ILSR has been supporting grass roots, youth led community organizations in Baltimore fending off new incinerators while implementing urgent Zero Waste measures, transitioning the City from the aged, polluting incinerator in Downtown, Southwest Baltimore. These Zero Waste practices would further help the city and assorted communities across the region address other pressing challenges and opportunities; including the need for more good jobs, reduced recidivism, elimination of the ‘digital divide’, and creation of new small businesses, community-based composting and food production in addition to environmental education.
The following article makes suggestions for transforming Baltimore’s current recycling system, developing an equitable local compost sector, expanding re-use businesses, and advancing general infrastructure development. The City administration is calling for the immediate setting and implementation of Zero Waste goals and local facilities. Updates on youth led community-based activity in the context of rapidly changing Zero Waste markets, technology and entrepreneurial opportunities are also provided.
Baltimore’s Zero Waste Future
Amendments to the 10- year Solid Waste Management Plan for Baltimore City are being heard for approval by the Board of Estimates on Wednesday, June 1, 2022. The time is ripe for a new look at Baltimore’s recycling, composting and overarching waste management system. The national recycling average is nearly 35 percent while the Maryland Recycling Act mandates a recycling rate of at least 35 percent. Baltimore is far below what the best recycling cities are doing across the United States, approaching or beyond 75 percent, in San Francisco, Los Angeles, and Oceanside, CA, Bethlehem, NY, Seattle, WA, and Portland, OR. A much more proactive approach is needed as Baltimore’s recycling rate has hovered between 15-24 percent over the last decade while the 10-year Solid Waste Management Plan omits any goals to increase composting. Although the “Food Matters” Program funded by the Natural Resources Defenses Council and the lack of local compost infrastructure are highlighted in the 10 year Solid Waste Management Plan, no specific goals to evaluate sites for a compost facility alone or in partnerships with private operators are included. With City administration calling for Zero Waste now, a commitment to a co-equal joint development process advancing recycling, compost, re-use organizations and overarching local Zero Waste infrastructure is needed to end the regions’ long reliance on environmentally unjust landfills and incinerators.

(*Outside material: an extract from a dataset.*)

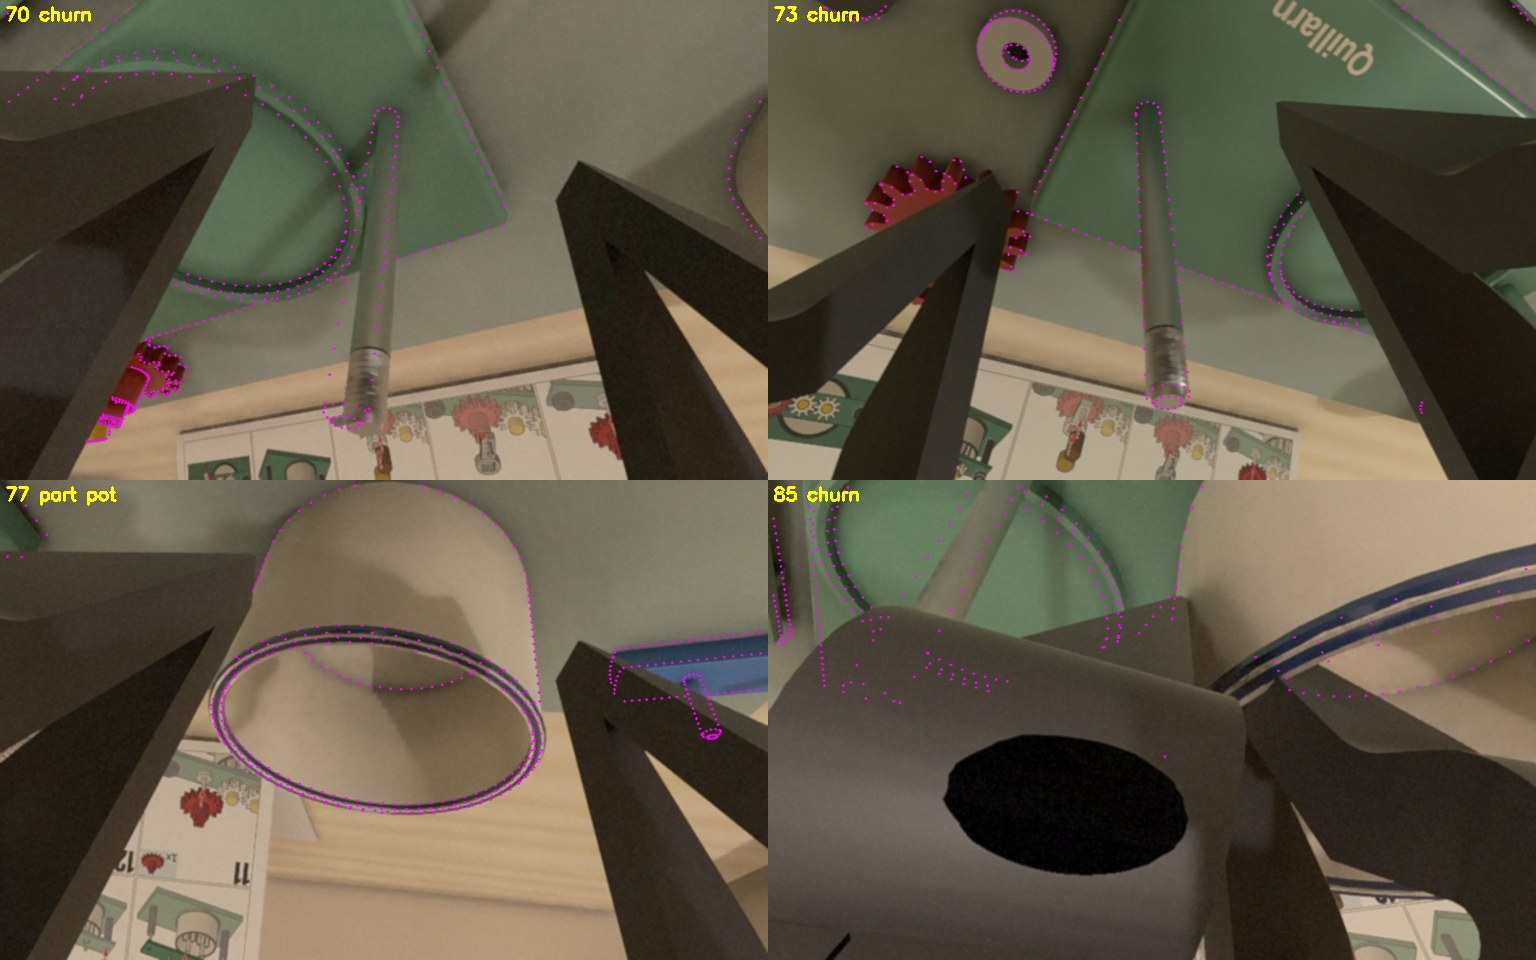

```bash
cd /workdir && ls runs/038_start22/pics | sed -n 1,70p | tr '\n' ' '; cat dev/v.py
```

The US recycling system changed dramatically in 2018 when China banned imports of recycled materials from the United States, as loads regularly contained contaminated rates as high as 40 percent. Even a totalitarian regime could not withstand the public outrage and international embarrassment of its ’recycling system’ after the film Plastic China by Juliang Wang, ‘A Portrait of Poverty, Ambition and Hope Set in a World of Hate’, was released and distributed in 2017. Besides, China’s 20-year plan to introduce needed raw materials into their infrastructure factories was nearly complete. The Country’s excellent recycling program can now supply factories, as envisioned by Chou En Lai when he declared that the 10,00 workers of the Shanghai Resource Recovery Company be formed immediately after Communist victory in 1949.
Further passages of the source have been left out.